Langsame Fortpflanzung, große Herausforderungen

Die Tiere gehören zu den wenigen lebendgebärenden Amphibien, bringen aber nur alle zwei bis vier Jahre jeweils zwei Jungtiere zur Welt. Diese Anpassung an das kalte Hochgebirgsklima macht sie besonders anfällig: Selbst geringe Verluste durch Wilderei wirken sich gravierend auf die Population aus. Hinzu kommt die Bedrohung durch den Salamanderfresser-Pilz, der bereits zu massiven Einbrüchen in Feuersalamander-Beständen nördlich der Alpen geführt hat und auch durch kontaminierte Erde oder Schuhe verbreitet werden kann.
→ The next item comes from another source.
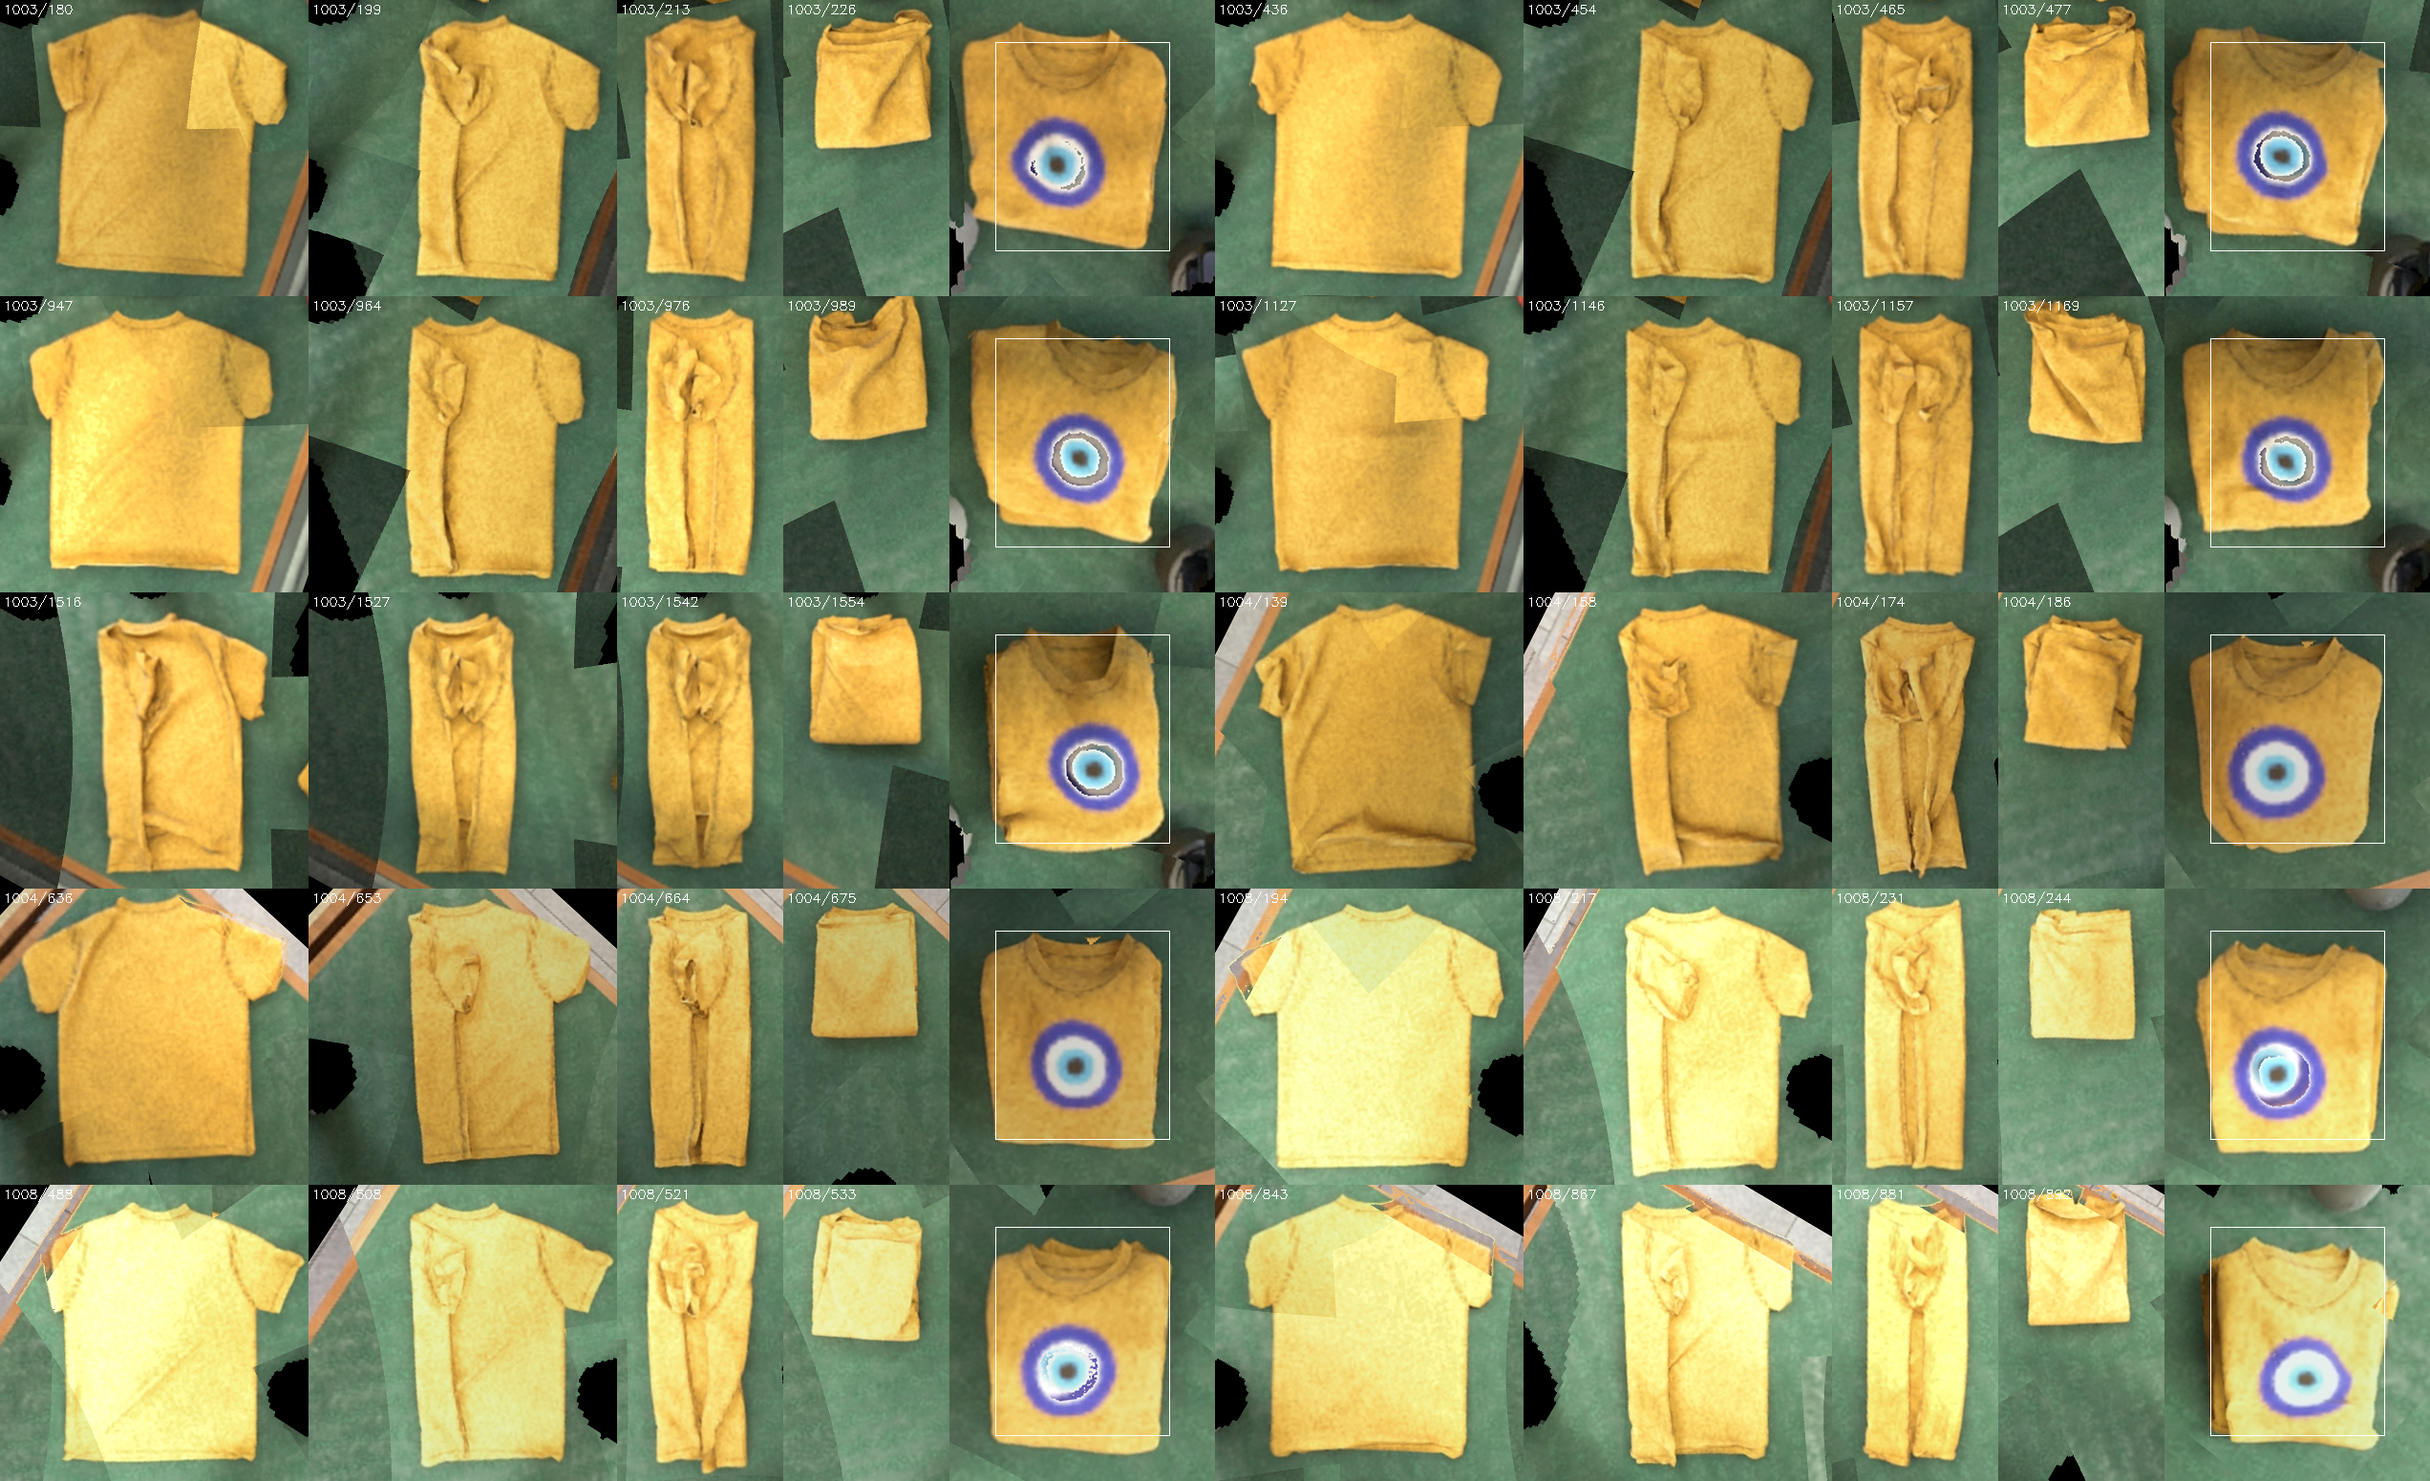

Ein wichtiger Schritt für den Erhalt der Art

„Die Bedrohungslage des Alpensalamanders ist sehr ernst“, betont Robin Walb, zoologischer Kurator im Erlebnis-Zoo Hannover. „Wir haben jetzt die Chance, die Tiere unter kontrollierten Bedingungen zu erforschen und zu vermehren, um ein Aussterben zu verhindern.“ Langfristig sei sogar denkbar, später Tiere wieder in geeignete Lebensräume auszuwildern. Mit dem neuen Kompetenzzentrum Alpensalamander in Niedersachsen sei ein entscheidender erster Schritt getan.